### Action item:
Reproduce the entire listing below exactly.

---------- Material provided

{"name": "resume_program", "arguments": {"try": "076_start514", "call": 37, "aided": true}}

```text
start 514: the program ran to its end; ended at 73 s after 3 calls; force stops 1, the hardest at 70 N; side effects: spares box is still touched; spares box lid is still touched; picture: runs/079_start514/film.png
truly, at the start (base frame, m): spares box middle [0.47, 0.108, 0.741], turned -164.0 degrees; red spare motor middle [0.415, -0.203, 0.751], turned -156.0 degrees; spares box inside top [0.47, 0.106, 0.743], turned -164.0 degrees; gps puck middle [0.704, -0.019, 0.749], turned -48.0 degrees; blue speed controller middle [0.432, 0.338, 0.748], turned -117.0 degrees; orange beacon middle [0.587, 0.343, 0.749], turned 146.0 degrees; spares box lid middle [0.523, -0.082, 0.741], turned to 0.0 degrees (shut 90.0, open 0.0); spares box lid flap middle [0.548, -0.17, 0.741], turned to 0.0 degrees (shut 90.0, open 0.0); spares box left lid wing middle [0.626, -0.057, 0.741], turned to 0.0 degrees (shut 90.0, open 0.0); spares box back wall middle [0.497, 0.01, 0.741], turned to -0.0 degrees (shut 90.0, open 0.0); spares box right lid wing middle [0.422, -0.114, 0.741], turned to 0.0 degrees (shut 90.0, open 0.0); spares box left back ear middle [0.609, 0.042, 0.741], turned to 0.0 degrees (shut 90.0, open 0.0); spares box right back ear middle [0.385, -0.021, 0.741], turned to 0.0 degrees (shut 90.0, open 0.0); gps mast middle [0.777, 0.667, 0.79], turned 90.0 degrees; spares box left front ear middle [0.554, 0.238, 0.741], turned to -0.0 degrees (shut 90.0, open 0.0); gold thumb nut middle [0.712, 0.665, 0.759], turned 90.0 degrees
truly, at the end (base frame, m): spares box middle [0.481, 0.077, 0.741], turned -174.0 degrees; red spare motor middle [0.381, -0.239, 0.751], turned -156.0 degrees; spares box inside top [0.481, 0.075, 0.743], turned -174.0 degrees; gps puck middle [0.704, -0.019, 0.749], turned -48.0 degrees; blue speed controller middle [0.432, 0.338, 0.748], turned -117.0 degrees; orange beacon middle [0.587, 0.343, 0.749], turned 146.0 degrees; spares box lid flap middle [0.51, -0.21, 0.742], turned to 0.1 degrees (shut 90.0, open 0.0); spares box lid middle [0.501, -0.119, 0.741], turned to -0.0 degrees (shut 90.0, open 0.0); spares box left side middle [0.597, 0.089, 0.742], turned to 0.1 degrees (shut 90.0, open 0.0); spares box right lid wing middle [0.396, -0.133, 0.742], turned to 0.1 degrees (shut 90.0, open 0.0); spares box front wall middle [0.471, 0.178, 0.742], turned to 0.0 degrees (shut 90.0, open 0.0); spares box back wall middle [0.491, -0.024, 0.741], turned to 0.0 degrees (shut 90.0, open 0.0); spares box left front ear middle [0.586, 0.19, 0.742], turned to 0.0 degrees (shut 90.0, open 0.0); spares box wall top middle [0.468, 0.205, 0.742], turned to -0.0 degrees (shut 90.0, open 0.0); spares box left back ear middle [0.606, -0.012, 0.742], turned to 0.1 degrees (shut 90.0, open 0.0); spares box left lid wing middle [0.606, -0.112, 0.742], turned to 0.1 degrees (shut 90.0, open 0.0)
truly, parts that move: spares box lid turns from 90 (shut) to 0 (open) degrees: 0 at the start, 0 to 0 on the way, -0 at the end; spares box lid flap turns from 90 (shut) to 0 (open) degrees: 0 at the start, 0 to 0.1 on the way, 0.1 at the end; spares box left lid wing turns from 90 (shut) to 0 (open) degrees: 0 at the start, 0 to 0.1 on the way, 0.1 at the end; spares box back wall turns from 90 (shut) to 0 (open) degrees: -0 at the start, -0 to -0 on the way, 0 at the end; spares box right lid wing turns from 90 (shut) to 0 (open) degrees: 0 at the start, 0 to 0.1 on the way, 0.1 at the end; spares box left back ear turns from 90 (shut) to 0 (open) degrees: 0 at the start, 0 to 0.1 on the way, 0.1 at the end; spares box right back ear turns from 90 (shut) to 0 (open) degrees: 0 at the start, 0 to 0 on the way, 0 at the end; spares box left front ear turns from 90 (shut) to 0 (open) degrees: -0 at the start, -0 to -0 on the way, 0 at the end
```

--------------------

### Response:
{"name": "resume_program", "arguments": {"try": "076_start514", "call": 37, "aided": true}}

```text
start 514: the program ran to its end; ended at 73 s after 3 calls; force stops 1, the hardest at 70 N; side effects: spares box is still touched; spares box lid is still touched; picture: runs/079_start514/film.png
truly, at the start (base frame, m): spares box middle [0.47, 0.108, 0.741], turned -164.0 degrees; red spare motor middle [0.415, -0.203, 0.751], turned -156.0 degrees; spares box inside top [0.47, 0.106, 0.743], turned -164.0 degrees; gps puck middle [0.704, -0.019, 0.749], turned -48.0 degrees; blue speed controller middle [0.432, 0.338, 0.748], turned -117.0 degrees; orange beacon middle [0.587, 0.343, 0.749], turned 146.0 degrees; spares box lid middle [0.523, -0.082, 0.741], turned to 0.0 degrees (shut 90.0, open 0.0); spares box lid flap middle [0.548, -0.17, 0.741], turned to 0.0 degrees (shut 90.0, open 0.0); spares box left lid wing middle [0.626, -0.057, 0.741], turned to 0.0 degrees (shut 90.0, open 0.0); spares box back wall middle [0.497, 0.01, 0.741], turned to -0.0 degrees (shut 90.0, open 0.0); spares box right lid wing middle [0.422, -0.114, 0.741], turned to 0.0 degrees (shut 90.0, open 0.0); spares box left back ear middle [0.609, 0.042, 0.741], turned to 0.0 degrees (shut 90.0, open 0.0); spares box right back ear middle [0.385, -0.021, 0.741], turned to 0.0 degrees (shut 90.0, open 0.0); gps mast middle [0.777, 0.667, 0.79], turned 90.0 degrees; spares box left front ear middle [0.554, 0.238, 0.741], turned to -0.0 degrees (shut 90.0, open 0.0); gold thumb nut middle [0.712, 0.665, 0.759], turned 90.0 degrees
truly, at the end (base frame, m): spares box middle [0.481, 0.077, 0.741], turned -174.0 degrees; red spare motor middle [0.381, -0.239, 0.751], turned -156.0 degrees; spares box inside top [0.481, 0.075, 0.743], turned -174.0 degrees; gps puck middle [0.704, -0.019, 0.749], turned -48.0 degrees; blue speed controller middle [0.432, 0.338, 0.748], turned -117.0 degrees; orange beacon middle [0.587, 0.343, 0.749], turned 146.0 degrees; spares box lid flap middle [0.51, -0.21, 0.742], turned to 0.1 degrees (shut 90.0, open 0.0); spares box lid middle [0.501, -0.119, 0.741], turned to -0.0 degrees (shut 90.0, open 0.0); spares box left side middle [0.597, 0.089, 0.742], turned to 0.1 degrees (shut 90.0, open 0.0); spares box right lid wing middle [0.396, -0.133, 0.742], turned to 0.1 degrees (shut 90.0, open 0.0); spares box front wall middle [0.471, 0.178, 0.742], turned to 0.0 degrees (shut 90.0, open 0.0); spares box back wall middle [0.491, -0.024, 0.741], turned to 0.0 degrees (shut 90.0, open 0.0); spares box left front ear middle [0.586, 0.19, 0.742], turned to 0.0 degrees (shut 90.0, open 0.0); spares box wall top middle [0.468, 0.205, 0.742], turned to -0.0 degrees (shut 90.0, open 0.0); spares box left back ear middle [0.606, -0.012, 0.742], turned to 0.1 degrees (shut 90.0, open 0.0); spares box left lid wing middle [0.606, -0.112, 0.742], turned to 0.1 degrees (shut 90.0, open 0.0)
truly, parts that move: spares box lid turns from 90 (shut) to 0 (open) degrees: 0 at the start, 0 to 0 on the way, -0 at the end; spares box lid flap turns from 90 (shut) to 0 (open) degrees: 0 at the start, 0 to 0.1 on the way, 0.1 at the end; spares box left lid wing turns from 90 (shut) to 0 (open) degrees: 0 at the start, 0 to 0.1 on the way, 0.1 at the end; spares box back wall turns from 90 (shut) to 0 (open) degrees: -0 at the start, -0 to -0 on the way, 0 at the end; spares box right lid wing turns from 90 (shut) to 0 (open) degrees: 0 at the start, 0 to 0.1 on the way, 0.1 at the end; spares box left back ear turns from 90 (shut) to 0 (open) degrees: 0 at the start, 0 to 0.1 on the way, 0.1 at the end; spares box right back ear turns from 90 (shut) to 0 (open) degrees: 0 at the start, 0 to 0 on the way, 0 at the end; spares box left front ear turns from 90 (shut) to 0 (open) degrees: -0 at the start, -0 to -0 on the way, 0 at the end
```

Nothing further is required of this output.